Depuis cette décision prise ce jour-là, elle avait renoncé à tout plaisir et se concentrait sur son travail. Ce n'est que ces derniers jours qu'elle avait véritablement compris la souffrance de Song Youcheng. Mais Song Youcheng et cette Japonaise étaient des âmes sœurs, si bien que même leur amertume avait une douce saveur. Elle et Mlle Bai, en revanche, restaient profondément éloignées l'une de l'autre.
J'espère que Mlle Bai finira par comprendre et lui pardonner ses bonnes intentions.
…
« Étrange, j'ai eu une injection avant-hier, j'aurais dû guérir, alors pourquoi mon état s'est-il aggravé ? »
Après avoir posé quelques questions sur le médicament, le médecin rangea son stéthoscope, rédigea une ordonnance et indiqua à la femme de ménage comment aller chercher le médicament.
La mère, assise à côté, n'avait pas l'air bien, tandis que Bai Yan, allongée sur le lit, ne disait pas un mot, faisant semblant de ne pas la voir.
Elle n'a pas bien dormi ces derniers jours et elle a attrapé froid au milieu de la nuit, donc forcément elle ne se sent pas mieux.
Au fur et à mesure que les meubles étaient livrés dans le hall, la pièce, autrefois délabrée, se métamorphosait.

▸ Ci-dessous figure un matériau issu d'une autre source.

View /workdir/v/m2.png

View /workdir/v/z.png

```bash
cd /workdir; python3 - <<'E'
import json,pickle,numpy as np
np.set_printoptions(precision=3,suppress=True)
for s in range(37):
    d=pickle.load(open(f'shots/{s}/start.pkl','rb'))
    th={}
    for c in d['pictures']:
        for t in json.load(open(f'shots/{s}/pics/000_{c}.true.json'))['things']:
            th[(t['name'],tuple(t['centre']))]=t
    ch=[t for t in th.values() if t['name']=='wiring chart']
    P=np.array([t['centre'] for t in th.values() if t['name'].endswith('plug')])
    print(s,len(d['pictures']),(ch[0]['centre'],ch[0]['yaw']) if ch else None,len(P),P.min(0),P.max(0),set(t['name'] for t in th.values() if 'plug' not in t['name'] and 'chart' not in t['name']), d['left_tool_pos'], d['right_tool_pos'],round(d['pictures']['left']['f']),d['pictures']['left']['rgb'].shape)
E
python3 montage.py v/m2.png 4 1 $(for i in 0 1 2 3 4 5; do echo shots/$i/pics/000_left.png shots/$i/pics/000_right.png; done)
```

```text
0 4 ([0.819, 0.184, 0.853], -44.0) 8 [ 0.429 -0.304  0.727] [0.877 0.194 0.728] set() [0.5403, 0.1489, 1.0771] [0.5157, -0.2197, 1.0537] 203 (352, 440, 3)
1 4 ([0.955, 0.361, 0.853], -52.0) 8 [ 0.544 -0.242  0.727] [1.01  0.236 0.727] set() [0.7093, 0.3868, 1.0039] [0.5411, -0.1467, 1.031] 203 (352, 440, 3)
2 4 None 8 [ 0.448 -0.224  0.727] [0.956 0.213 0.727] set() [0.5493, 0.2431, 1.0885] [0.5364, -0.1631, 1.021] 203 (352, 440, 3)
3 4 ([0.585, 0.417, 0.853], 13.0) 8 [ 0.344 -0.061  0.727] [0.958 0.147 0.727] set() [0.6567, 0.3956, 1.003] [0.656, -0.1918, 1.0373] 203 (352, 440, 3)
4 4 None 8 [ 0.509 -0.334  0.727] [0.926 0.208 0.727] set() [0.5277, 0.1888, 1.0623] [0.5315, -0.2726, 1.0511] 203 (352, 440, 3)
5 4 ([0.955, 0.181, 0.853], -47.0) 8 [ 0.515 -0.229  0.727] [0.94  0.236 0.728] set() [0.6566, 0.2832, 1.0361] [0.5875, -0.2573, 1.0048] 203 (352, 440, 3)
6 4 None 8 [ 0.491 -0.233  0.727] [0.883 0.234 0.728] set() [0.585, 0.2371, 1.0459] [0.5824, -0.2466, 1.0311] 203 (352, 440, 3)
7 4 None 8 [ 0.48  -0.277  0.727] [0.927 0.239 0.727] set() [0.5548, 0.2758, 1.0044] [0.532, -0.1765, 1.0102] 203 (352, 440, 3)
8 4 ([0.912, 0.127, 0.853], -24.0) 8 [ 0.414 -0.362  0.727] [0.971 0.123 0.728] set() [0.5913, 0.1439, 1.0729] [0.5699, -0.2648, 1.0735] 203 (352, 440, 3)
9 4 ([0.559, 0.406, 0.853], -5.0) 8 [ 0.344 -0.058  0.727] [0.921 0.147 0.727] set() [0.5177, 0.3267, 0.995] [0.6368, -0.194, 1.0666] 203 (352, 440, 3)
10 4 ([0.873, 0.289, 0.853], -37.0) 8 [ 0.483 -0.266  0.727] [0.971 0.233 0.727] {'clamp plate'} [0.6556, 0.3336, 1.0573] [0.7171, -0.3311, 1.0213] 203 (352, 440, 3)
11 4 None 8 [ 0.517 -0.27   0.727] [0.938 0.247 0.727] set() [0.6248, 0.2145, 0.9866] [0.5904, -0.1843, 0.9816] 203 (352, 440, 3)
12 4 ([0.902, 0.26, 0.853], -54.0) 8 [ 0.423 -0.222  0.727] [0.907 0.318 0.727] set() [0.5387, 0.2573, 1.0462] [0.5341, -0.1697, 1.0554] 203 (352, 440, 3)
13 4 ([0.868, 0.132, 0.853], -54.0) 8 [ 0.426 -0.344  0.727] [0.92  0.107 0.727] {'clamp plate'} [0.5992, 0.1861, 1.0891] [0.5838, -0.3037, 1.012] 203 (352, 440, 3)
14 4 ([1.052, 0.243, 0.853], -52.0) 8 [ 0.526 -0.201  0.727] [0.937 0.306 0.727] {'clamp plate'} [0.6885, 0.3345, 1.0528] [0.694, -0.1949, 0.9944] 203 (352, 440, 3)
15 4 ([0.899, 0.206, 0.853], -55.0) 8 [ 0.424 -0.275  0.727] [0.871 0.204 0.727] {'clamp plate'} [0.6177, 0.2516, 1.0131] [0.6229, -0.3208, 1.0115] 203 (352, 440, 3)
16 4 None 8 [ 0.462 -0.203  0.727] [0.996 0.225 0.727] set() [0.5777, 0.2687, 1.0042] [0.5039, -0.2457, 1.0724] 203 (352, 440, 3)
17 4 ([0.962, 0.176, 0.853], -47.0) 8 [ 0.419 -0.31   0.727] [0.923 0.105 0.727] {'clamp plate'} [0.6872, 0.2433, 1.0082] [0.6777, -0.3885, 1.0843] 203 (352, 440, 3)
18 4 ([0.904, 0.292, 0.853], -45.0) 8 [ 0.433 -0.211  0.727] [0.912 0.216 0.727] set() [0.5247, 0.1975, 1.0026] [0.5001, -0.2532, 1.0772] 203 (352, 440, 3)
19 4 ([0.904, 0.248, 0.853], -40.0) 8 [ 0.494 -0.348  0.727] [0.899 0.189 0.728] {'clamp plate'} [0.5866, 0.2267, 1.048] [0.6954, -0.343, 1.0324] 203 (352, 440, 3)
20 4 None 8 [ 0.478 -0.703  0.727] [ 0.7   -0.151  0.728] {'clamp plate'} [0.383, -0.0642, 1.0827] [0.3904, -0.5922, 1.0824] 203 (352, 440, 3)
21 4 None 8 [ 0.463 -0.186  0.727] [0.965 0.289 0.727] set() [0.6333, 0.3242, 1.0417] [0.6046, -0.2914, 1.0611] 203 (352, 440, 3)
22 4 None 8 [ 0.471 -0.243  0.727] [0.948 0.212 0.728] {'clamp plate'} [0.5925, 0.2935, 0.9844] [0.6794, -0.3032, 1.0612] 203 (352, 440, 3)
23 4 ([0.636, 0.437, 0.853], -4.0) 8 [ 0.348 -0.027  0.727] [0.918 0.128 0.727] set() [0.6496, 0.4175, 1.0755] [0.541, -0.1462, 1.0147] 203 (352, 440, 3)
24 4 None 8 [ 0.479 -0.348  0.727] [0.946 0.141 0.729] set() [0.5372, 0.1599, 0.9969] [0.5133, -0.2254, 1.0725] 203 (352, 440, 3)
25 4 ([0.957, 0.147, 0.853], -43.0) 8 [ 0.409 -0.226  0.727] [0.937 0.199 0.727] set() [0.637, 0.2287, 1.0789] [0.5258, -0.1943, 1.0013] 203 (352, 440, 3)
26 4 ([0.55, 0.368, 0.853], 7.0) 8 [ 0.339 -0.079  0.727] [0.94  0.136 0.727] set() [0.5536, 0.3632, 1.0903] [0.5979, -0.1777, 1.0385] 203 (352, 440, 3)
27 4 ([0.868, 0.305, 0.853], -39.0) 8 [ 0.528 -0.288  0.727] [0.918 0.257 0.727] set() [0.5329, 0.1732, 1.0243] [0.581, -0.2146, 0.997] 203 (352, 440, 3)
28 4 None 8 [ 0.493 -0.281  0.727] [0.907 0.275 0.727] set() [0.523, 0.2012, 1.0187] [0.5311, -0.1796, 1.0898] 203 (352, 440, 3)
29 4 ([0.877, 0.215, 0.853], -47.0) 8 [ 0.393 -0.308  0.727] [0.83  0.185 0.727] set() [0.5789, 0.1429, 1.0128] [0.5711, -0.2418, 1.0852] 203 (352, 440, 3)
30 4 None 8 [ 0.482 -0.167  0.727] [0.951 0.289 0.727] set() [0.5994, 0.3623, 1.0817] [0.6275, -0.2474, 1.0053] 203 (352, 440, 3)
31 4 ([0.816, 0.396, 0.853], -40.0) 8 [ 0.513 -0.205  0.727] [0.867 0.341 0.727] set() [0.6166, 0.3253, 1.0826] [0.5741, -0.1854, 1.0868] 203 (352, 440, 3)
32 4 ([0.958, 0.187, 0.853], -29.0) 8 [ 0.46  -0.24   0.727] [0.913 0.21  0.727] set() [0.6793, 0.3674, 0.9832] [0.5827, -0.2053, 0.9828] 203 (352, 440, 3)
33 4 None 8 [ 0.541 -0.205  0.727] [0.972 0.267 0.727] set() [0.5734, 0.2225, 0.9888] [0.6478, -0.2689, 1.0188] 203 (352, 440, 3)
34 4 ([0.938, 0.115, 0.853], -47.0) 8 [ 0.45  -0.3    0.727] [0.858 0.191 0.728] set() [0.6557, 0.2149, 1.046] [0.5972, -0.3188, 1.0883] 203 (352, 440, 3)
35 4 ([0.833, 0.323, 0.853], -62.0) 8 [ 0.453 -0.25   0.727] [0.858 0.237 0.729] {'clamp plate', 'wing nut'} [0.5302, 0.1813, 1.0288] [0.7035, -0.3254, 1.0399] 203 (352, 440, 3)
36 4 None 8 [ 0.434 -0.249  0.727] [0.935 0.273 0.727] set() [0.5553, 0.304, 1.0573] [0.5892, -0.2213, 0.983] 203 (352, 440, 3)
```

Elle ne pouvait ni expliquer ce qu'elle voulait, ni comprendre ce que Mu Xing voulait dire.
D'un côté, elle voulait voir Mu Xing et s'expliquer ; de l'autre, elle espérait secrètement rester malade ainsi pour toujours, comme si tout était encore aussi paisible qu'il y paraissait. Mu Xing était toujours ce jeune maître doux et affectueux, et elle attendait toujours avec impatience la robe de mariée qui lui appartenait, ce mariage factice mais suffisant, pour ne jamais avoir à affronter les tensions sous-jacentes à cette paix apparente.